PE2101, which has been lodged by Peter Earl on behalf of Troqueer primary school, calls on the Scottish Parliament to urge the Scottish Government to provide primary and secondary schools with automated external defibrillators—AEDs. The petition explains that Troqueer primary school pupils discovered that their local defibrillator is, in fact, too far away to have a positive impact if someone were to suffer cardiac arrest at the school.

The SPICe briefing notes that, in January of this year, data that was obtained through freedom of information requests submitted by the Scottish Conservative and Unionist Party showed that approximately four in 10 Scottish schools do not currently have a defibrillator. It is thought that that figure could be an underestimate, because six of Scotland’s 32 local authorities did not respond to the freedom of information requests.

The UK Government provided AEDs to state schools in England that did not already have one on site to ensure that all state schools had a defibrillator by the end of the 2022-23 academic year.

The committee has received a response to the petition from the Minister for Public Health and Women’s Health, which highlights the existence of “Scotland’s Out-of-Hospital Cardiac Arrest Strategy 2021-2026” and points out that one of the strategy’s aims is to increase the percentage of OHCA cases in which a defibrillator is deployed before the arrival of the Ambulance Service to 20 per cent.

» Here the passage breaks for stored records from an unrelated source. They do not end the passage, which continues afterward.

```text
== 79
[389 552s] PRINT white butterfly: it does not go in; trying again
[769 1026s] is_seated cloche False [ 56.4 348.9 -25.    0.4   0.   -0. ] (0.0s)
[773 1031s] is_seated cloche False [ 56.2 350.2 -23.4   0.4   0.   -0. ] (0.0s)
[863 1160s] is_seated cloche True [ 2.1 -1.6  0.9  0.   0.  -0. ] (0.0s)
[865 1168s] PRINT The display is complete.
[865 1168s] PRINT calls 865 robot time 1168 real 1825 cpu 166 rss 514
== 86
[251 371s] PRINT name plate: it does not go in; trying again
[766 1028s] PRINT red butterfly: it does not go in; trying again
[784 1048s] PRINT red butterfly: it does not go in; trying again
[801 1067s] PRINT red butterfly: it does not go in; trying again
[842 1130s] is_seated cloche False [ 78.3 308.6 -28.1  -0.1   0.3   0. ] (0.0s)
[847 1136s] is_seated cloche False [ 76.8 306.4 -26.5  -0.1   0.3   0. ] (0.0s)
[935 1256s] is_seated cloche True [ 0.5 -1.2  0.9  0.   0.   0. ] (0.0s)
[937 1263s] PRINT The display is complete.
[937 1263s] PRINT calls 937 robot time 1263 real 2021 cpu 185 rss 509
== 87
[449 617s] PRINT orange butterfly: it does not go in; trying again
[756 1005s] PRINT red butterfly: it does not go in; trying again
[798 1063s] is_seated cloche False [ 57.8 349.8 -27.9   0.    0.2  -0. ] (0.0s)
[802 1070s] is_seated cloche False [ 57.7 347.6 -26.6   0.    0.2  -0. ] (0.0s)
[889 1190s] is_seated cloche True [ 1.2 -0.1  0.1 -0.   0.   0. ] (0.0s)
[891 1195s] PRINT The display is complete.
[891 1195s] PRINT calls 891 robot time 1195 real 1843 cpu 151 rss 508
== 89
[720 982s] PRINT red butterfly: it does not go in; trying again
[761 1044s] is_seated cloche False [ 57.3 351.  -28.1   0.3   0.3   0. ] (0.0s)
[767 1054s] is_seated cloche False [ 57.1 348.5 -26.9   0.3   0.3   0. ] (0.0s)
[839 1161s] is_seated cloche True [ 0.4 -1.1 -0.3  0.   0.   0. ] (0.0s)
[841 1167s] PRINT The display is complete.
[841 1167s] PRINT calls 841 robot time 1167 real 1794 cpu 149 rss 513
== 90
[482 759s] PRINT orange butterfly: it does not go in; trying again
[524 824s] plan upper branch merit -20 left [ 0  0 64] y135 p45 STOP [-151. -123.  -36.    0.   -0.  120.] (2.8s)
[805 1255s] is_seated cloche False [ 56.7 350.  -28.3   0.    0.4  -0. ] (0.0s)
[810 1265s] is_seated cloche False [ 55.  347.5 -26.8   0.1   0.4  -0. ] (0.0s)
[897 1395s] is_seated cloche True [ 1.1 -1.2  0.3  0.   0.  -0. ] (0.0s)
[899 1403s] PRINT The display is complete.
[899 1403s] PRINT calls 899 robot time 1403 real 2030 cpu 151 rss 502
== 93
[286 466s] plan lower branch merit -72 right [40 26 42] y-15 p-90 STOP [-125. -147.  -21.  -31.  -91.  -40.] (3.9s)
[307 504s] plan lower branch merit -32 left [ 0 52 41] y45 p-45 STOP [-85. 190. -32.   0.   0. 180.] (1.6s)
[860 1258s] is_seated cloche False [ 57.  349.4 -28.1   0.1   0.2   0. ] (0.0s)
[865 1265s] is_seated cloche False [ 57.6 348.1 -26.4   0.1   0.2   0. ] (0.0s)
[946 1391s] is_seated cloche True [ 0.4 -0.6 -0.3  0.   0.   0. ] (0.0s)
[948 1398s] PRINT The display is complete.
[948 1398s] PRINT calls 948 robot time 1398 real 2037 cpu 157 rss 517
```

The response also points out that decisions on the installation and maintenance of defibrillators in schools are matters for local authorities to consider at local level.

Members will know that our colleague Finlay Carson has expressed an interest in the petition. Although he is unable to join us today, he has submitted a written submission.

The provision of defibrillators is an issue that we have come round to before. It seems something of a no-brainer that defibrillators should be in place in schools. Other parts of the country have already moved to ensure that that is the case. The response that we have received is a bit lacking, I think, in that nobody appears to be taking a lead. It is all just being farmed around. Do colleagues have similar thoughts? Does anyone have any suggestions on how we might proceed?

Citizen Participation and Public Petitions Committee

New Petitions

Meeting date: 25 September 2024

Jackson Carlaw

We come to PE2102, for our consideration of which Fulton MacGregor MSP has expressed an interest in joining us. I understand that he will be with the committee shortly.

The petition, which has been lodged by Anna-Cristina Seaver, calls on the Scottish Parliament to urge the Scottish Government to abolish the option of an absolute discharge in cases where the accused is found guilty of rape or sexual assault and to introduce a statutory minimum sentence for such offences that includes the convicted person being registered as a sex offender.

The Scottish Sentencing Council’s information on absolute discharge states that

“Reasons for an absolute discharge can include, for example, that the crime is very minor, that the offender has been previously of good character, or that the offender is very young or old.”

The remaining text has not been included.